Texas Trust Money Management Advice

Money Management

Prioritizing Your Loans for Quicker Payback

Prioritizing how you repay your debt is essential since it can impact how efficiently and quickly you become debt-free. It could also affect the ease in which you maintain your financial motivation. Having a well-organized priority list can not only help you to save money and time but also ensure you stay motivated to repay your debt.

Make a List of Your Debt

First, you'll want to list all your debt, such as:

  • Student loans
  • Mortgage
  • Title loan
  • Car loan
  • Business loan
  • Credit card balances
  • Payday loans

Not only list them, but write down the amount you owe, the monthly payment, the interest rate, and if the loan is current, in default, or late.

Strategies for Debt Repayment

Here are four strategies for prioritizing how you repay your debt:

  1. Pay High-Interest Rate Debt First

    Prioritizing your debt by annual percentage rate (APR) is essentially the best strategy. If you pay off your debts with the highest APR first, you will save money overall. High APR debts accrue higher monthly interest fees. Therefore, the more you allow the debt to linger, the more it will cost you.
  2. Pay Small Balances First

    If your high APR debt is your highest balance, it can take some time for you to pay it all off, and this could cause you to lose motivation and decide to just stay in debt.

    That is not good, so you may want a different strategy. Instead, you might want to start with your smallest balances first. Tackling your small balances are quick wins and can help keep you motivated to tackle your larger debts.
  3. Pay Your Largest Balances First

    There may be some situations where you will want to pay your largest balances off first, such as:

    • Your largest balances are on a 0% promotional period, and you will want to pay it off before the promotion ends.
    • Part of your balance has a high APR since you used a special type of transaction like a cash advance.
    • You are paying a joint account off from a divorce decree to allow you to close the account.
    • The larger balance is harming your credit score since you are using over the 30% available credit limit.
  4. Pay All Your Balances Off At Once with Debt Consolidation

    If you cannot pay off your debt within five years or have high rate loans that are making it difficult, you might consider debt consolidation. In some cases, individuals consolidate debt because it is difficult keeping track of a handful of payments and their due dates.

    Debt consolidation is where you take all your debt and roll it over into a single loan. When individuals talk about debt consolidation, it's usually because they can get a lower monthly payment or lower overall interest rate.

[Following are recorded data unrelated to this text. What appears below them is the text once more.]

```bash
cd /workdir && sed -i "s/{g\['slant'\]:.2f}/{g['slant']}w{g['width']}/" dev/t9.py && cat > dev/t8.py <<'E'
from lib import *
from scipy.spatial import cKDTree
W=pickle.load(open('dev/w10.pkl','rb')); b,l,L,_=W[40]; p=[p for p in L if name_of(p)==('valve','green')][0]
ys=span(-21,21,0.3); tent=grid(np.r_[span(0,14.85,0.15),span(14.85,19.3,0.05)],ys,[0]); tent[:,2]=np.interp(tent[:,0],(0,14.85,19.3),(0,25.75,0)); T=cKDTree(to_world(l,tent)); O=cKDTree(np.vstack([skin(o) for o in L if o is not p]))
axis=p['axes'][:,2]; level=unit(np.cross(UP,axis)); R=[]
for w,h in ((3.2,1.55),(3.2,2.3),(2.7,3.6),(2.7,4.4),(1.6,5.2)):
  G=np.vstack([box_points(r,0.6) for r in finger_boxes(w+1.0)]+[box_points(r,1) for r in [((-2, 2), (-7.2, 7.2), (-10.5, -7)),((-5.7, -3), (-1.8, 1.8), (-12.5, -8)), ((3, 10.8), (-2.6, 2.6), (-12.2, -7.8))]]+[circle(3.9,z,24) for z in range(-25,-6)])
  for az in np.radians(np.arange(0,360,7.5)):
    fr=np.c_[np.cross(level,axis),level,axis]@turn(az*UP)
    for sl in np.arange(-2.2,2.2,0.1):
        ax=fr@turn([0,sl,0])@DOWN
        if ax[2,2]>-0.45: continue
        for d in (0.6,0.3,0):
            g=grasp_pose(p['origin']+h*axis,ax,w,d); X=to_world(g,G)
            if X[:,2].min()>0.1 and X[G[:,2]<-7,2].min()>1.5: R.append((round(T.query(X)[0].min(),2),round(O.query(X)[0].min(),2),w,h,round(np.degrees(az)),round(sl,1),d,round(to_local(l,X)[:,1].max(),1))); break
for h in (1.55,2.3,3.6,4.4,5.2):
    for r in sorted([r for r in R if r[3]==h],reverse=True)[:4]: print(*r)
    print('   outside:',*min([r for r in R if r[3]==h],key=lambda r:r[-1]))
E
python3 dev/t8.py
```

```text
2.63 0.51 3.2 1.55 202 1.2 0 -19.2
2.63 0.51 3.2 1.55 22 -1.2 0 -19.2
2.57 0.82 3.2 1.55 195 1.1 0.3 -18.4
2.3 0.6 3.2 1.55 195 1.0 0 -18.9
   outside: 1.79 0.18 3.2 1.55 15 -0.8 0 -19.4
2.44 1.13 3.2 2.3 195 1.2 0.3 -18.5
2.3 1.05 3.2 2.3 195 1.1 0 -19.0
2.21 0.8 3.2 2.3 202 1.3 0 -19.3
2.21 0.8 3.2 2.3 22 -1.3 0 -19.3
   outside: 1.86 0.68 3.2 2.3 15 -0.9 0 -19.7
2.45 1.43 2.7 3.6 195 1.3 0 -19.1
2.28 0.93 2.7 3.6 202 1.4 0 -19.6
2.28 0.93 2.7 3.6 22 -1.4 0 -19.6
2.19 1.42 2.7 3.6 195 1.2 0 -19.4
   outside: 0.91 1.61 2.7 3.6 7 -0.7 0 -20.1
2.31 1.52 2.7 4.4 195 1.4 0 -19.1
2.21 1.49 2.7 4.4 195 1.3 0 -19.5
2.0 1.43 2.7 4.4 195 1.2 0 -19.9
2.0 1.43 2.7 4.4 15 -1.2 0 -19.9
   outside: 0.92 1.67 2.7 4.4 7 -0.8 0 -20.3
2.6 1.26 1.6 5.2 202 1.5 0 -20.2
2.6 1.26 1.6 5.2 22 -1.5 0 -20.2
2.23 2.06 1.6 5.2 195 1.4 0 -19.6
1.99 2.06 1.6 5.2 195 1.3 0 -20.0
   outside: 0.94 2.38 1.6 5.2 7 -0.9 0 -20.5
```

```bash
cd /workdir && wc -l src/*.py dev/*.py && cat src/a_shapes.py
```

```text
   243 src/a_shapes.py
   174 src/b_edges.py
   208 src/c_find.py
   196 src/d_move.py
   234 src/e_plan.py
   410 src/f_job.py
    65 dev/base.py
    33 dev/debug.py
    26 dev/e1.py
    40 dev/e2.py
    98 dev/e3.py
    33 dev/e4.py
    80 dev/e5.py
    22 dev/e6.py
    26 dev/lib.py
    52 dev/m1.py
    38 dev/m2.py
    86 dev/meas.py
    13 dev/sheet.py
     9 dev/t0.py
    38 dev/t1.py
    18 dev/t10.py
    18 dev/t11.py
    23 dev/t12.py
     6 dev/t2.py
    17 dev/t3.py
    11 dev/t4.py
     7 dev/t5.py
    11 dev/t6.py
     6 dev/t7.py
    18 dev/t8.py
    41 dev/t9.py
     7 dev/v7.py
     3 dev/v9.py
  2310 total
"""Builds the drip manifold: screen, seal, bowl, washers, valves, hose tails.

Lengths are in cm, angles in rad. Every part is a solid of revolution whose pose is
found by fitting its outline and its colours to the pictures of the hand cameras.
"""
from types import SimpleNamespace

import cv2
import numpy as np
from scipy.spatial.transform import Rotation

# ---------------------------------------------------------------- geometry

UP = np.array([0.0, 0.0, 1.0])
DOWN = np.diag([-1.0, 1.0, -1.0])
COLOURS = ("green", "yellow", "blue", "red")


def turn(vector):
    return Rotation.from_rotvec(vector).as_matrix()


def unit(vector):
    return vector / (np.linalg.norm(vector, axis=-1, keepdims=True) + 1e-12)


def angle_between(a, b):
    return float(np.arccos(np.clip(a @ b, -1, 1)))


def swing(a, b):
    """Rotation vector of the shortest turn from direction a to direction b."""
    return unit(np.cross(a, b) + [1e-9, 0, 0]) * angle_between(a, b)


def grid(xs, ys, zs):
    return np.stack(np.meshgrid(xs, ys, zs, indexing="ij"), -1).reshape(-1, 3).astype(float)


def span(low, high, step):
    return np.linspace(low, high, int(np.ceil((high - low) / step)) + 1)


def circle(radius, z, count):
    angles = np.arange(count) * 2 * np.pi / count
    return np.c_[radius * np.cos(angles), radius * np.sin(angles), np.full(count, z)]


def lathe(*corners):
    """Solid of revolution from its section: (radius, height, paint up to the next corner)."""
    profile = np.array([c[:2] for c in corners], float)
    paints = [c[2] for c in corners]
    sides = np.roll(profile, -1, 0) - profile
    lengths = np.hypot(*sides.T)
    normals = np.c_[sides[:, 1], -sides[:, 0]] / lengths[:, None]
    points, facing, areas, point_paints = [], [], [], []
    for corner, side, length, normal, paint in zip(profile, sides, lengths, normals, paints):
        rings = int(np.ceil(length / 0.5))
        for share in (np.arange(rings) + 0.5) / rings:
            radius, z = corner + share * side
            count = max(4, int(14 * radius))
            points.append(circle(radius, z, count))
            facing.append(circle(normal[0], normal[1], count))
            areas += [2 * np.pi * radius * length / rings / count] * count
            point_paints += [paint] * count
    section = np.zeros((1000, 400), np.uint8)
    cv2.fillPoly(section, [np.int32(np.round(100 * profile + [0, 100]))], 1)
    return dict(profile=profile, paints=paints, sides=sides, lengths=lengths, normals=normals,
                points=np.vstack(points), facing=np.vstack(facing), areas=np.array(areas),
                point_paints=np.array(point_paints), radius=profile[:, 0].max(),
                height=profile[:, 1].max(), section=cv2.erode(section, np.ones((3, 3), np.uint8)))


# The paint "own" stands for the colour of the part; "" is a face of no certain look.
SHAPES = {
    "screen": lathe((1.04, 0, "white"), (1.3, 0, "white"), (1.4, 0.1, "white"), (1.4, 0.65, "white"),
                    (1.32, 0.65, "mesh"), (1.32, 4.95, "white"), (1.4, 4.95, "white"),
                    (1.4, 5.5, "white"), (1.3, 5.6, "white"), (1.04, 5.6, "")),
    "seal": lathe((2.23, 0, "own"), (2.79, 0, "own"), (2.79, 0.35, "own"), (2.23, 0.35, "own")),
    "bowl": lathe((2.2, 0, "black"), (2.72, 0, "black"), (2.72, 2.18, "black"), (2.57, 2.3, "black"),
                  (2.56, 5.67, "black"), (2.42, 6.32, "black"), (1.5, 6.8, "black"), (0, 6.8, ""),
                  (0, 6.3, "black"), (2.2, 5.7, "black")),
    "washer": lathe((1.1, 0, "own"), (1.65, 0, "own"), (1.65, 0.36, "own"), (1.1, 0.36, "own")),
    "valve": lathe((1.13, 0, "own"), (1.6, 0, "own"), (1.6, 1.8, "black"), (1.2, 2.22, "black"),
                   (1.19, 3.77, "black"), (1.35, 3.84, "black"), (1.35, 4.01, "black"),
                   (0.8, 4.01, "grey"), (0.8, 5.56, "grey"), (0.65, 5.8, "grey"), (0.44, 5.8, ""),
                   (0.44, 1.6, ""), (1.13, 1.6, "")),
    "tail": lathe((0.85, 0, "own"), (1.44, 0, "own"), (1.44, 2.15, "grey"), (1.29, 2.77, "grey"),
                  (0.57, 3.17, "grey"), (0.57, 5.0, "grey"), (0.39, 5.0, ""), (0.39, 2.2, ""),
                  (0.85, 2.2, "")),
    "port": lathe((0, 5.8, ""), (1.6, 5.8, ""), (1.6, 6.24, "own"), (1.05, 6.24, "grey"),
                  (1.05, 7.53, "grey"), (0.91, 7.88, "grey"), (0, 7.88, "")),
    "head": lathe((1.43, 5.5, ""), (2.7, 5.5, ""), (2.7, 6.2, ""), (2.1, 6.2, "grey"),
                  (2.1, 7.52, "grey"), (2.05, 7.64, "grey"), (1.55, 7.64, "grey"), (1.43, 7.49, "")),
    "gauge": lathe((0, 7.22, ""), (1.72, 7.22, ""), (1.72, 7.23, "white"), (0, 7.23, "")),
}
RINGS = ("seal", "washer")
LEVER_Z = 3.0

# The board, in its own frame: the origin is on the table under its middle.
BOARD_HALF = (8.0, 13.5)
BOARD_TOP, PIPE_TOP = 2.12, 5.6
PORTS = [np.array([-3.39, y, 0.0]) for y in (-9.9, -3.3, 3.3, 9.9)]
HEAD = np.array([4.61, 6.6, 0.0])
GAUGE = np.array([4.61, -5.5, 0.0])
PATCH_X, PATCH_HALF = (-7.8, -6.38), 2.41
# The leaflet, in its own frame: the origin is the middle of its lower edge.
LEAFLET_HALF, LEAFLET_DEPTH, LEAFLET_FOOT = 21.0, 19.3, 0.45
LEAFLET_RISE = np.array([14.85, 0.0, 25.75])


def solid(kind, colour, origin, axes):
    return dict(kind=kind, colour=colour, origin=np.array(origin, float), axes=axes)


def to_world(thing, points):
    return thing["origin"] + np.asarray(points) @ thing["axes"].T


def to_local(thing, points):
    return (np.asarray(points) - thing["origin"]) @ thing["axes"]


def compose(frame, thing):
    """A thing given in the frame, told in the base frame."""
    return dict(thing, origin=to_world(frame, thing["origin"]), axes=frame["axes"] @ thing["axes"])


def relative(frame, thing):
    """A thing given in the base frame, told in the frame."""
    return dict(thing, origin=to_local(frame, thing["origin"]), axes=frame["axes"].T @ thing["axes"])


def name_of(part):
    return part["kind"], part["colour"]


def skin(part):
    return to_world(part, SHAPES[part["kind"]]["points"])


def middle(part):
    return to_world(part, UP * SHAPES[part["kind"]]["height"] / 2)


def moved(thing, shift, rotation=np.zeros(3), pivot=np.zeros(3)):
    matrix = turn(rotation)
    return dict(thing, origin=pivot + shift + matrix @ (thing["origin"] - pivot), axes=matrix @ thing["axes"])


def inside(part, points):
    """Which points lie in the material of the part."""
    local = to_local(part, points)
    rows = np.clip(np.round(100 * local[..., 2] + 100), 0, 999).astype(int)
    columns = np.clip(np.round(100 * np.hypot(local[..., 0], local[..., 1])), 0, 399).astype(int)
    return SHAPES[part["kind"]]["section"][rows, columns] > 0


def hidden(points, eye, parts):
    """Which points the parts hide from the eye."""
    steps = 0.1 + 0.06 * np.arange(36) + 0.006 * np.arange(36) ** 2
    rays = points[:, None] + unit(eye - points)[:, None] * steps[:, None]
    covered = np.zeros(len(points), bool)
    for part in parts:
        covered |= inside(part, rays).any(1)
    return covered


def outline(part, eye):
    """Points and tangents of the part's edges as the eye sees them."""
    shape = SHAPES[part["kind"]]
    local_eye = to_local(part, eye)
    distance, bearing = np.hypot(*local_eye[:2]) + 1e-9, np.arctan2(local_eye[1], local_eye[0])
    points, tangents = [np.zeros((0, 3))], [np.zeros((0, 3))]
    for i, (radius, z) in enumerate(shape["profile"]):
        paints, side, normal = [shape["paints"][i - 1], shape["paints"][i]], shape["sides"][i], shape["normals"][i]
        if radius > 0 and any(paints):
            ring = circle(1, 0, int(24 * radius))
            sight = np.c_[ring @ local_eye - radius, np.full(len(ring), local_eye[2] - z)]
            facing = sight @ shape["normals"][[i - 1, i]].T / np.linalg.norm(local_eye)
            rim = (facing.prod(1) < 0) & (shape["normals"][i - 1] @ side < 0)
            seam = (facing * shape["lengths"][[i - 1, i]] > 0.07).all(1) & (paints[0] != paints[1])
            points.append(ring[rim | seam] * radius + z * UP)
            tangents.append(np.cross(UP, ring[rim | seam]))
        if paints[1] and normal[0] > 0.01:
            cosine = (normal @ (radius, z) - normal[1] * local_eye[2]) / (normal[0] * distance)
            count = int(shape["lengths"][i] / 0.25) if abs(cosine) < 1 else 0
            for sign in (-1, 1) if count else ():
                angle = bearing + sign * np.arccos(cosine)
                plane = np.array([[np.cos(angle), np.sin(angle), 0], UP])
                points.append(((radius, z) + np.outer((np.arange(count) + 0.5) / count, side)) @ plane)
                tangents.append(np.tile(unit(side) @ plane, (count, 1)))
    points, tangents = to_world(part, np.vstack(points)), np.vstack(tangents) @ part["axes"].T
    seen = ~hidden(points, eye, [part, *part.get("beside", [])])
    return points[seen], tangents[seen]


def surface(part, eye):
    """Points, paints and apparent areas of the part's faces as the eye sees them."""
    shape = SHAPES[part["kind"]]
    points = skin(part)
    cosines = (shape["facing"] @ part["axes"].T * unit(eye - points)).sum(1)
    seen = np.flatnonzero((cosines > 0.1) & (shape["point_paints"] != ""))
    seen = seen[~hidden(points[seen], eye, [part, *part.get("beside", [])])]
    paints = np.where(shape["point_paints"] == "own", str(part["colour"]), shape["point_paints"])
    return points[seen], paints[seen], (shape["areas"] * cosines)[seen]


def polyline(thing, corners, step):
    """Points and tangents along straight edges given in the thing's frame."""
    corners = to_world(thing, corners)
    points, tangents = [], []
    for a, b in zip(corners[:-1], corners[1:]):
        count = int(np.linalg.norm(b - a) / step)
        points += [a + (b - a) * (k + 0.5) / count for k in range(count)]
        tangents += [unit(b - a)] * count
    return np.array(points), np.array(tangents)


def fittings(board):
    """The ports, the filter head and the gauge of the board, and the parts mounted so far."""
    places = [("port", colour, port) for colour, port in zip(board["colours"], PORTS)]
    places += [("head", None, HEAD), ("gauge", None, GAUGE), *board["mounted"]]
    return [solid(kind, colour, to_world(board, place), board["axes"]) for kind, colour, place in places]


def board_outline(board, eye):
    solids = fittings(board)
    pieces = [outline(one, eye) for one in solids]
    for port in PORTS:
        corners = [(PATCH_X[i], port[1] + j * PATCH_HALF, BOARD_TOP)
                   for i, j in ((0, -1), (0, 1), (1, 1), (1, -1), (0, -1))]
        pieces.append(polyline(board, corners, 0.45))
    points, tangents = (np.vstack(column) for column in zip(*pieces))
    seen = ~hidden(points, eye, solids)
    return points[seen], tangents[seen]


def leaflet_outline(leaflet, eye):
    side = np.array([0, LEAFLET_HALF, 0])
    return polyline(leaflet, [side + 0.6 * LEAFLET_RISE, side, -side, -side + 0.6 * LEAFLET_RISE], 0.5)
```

    One common way of consolidating debt is rolling your current credit card balances over onto a single credit card with a low-interest rate (often 0% APR for a specific period). You can save hundreds or thousands of dollars on interest if you pay the balance off before the 0% APR expires.

Takeaway

Ultimately, success in repaying your debt will come down to knowing your options, setting priorities, and deciding on the right strategy. With a little bit of diligence, organization, and persistence, you will soon become debt-free.

Please note, information and interactive calculators are made available to you as self-help tools for your independent use and are intended for illustrative purposes only. We cannot and do not guarantee their applicability or accuracy in regards to your individual circumstances. All examples are hypothetical and are for illustrative purposes. We encourage you to seek personalized advice from qualified professionals regarding all personal finance issues.